The girl stared at the stranger who had appeared in the doorway with such suddenness; and she saw what manner of man he was. There was an expression of mild surprise on his face while he looked at her, the central figure in the room; but she saw that there was a gentle smile about his eyes.

“I hope that I am not an intruder upon your gaiety,” said the stranger. “I knocked twice at the door, and then, hearing the shrieks of distress, I ventured to enter. I hoped to be of some assistance—shrieks mixed with laughter—well, I have stopped both.”

The miller was on his feet in a moment.

“Foolery, sir, girl's foolery all!” he said, going towards the stranger. “Pray, enter, if you can be persuaded that you are not entering a Bedlam mad-house.”

“Nay, sir,” said the newcomer. “'Twould be foolish to condemn simply because I do not understand. I am a stranger to this county of England; I have had no chance of becoming familiar with your pastimes. Dear child, forgive me if I broke in upon your merriment,” he added, turning to Nelly; “Good sir,”—he was now facing the miller—“I have ridden close upon thirty miles to-day—the last four in the want of a shoe; my horse must have cast it in the quagmire between the low hills.
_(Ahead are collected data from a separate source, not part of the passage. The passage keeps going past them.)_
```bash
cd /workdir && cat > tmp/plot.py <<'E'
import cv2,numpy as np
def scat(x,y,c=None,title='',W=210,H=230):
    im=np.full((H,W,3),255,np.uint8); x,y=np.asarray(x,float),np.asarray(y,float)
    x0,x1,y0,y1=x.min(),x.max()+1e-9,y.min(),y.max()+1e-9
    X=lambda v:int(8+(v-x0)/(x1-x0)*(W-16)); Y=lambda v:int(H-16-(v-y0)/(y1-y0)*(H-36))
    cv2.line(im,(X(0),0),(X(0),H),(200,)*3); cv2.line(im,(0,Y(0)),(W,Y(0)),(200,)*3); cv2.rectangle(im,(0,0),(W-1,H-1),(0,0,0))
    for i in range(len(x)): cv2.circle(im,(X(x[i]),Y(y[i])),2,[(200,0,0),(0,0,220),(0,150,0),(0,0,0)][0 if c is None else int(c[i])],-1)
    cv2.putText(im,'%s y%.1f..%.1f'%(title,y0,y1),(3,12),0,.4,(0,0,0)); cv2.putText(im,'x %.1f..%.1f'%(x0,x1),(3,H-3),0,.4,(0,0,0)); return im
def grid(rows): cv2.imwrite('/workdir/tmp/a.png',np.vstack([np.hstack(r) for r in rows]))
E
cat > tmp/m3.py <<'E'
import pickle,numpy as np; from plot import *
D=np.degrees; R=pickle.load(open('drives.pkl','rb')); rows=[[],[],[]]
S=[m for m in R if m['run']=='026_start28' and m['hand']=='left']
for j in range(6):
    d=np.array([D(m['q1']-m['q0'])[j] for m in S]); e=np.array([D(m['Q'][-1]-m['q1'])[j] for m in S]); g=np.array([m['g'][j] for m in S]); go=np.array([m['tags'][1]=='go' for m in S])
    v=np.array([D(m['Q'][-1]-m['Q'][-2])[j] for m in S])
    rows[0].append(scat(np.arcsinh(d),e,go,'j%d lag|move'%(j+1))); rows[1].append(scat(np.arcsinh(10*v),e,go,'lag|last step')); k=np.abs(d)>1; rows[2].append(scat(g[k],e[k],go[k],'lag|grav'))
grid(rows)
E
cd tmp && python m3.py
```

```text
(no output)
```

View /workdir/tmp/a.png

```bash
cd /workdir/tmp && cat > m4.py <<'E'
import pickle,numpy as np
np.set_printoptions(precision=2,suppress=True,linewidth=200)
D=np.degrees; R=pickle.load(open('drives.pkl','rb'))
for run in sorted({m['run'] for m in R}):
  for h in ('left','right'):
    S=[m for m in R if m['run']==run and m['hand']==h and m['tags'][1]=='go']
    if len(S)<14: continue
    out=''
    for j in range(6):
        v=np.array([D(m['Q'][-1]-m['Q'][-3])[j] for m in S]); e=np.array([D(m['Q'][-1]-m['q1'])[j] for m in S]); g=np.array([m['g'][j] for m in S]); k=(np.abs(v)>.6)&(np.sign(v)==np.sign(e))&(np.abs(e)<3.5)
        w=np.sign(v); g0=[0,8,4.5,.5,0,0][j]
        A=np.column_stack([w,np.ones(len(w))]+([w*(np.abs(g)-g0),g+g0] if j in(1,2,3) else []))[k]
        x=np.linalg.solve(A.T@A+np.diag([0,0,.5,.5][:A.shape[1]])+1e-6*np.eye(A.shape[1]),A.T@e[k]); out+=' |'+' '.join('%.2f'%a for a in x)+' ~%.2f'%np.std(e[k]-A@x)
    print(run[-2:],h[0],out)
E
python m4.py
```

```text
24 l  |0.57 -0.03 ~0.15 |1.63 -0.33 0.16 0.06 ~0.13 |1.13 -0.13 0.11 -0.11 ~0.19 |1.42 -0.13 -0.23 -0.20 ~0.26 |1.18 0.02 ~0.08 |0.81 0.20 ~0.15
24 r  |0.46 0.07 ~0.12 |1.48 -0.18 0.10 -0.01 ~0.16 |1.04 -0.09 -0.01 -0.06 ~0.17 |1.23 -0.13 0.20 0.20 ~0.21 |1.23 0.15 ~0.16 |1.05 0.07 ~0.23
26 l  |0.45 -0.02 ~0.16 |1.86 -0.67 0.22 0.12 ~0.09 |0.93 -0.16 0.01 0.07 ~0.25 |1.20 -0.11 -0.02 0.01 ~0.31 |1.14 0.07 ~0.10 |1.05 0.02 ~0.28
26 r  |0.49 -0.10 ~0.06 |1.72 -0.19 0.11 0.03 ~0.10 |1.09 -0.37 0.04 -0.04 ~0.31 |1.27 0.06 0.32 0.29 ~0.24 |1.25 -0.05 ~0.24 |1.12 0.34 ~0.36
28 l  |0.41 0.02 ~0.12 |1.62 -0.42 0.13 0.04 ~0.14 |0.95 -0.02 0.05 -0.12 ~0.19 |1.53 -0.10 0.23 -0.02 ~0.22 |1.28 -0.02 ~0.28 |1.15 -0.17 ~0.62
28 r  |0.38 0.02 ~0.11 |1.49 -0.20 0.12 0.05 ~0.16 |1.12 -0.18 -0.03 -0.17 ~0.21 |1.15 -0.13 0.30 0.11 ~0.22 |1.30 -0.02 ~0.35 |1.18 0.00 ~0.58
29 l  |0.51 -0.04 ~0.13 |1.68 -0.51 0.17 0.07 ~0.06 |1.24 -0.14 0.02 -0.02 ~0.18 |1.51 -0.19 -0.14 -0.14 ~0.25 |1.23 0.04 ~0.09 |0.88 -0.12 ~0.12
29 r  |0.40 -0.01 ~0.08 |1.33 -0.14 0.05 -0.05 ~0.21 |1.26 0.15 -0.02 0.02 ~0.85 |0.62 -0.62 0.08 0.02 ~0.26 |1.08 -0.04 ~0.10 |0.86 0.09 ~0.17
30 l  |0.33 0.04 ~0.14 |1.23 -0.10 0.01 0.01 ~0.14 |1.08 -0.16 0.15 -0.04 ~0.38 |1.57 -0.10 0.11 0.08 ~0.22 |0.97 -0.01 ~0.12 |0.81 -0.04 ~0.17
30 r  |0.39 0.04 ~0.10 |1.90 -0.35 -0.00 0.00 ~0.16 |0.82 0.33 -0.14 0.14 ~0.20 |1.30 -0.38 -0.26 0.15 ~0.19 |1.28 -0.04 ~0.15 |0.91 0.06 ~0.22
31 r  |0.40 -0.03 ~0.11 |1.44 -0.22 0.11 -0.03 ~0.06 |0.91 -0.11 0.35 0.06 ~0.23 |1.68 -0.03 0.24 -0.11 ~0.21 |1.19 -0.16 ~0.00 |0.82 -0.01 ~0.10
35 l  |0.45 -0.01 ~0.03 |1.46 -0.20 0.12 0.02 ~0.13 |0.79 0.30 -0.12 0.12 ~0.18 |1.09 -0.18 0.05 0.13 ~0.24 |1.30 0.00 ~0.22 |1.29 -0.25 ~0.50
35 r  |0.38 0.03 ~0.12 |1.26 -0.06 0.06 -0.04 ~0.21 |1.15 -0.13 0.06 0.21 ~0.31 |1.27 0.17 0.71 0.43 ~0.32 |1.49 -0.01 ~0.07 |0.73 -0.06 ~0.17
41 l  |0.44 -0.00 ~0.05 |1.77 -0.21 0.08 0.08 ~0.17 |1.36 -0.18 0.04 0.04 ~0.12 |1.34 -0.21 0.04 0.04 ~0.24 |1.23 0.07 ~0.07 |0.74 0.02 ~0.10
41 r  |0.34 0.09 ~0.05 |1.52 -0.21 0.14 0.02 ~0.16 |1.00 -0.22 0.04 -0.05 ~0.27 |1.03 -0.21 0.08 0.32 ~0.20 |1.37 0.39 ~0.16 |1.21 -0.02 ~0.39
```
Yours was the first light that I saw—I was in hopes that it came from a blacksmith's forge.”

The miller laughed.

“'Tis better than that, good sir,” said he. “The truth is that the smith of these parts is a fellow not to be trusted by travellers: his forge is black tonight, unless his apprentices are better men than he. He is a huge eater of salmon and divers dainties, and he will drink as much as a mugful of cider before the night is past.”

“But he is a fellow that is ready to sacrifice a cut of salmon and a gallon of cider to earn a sixpence for a shoe, sir,” said Hal Holmes, rising from the settee and giving himself a shake. “In short, sir, I be Holmes, the smith, whose lewd character has been notified to your honour, and if you trust me with your nag, I'll promise you to fit a shoe on him within the half-hour.”

The stranger looked from the smith to the miller, and back again to the smith, and his smile broadened.

“Good neighbours both, I can see,” he said. “I thank you, smith. How far is it to Porthawn, pray, and what may this placed be called?”

Before he could be answered the door opened and Jake Pullsford entered the room. The sound of his entrance caused the stranger to turn his head. Jake gave an exclamation of surprise.

“Mr. Wesley!” he said in a whisper that had something of awe in its tone. “Mr. Wesley! How is this possible? I have spent the afternoon talking of you, sir.”

At the sound of the name the miller glanced meaningly at the smith. They were plainly surprised.

“Well, my brother,” said Mr. Wesley, “I ask nothing better than to give you the chance of talking to me for the next hour. I remember you well. You are Jake Pullsford, who came to see me a month ago at Bristol. You have been much in my thoughts—in my prayers.”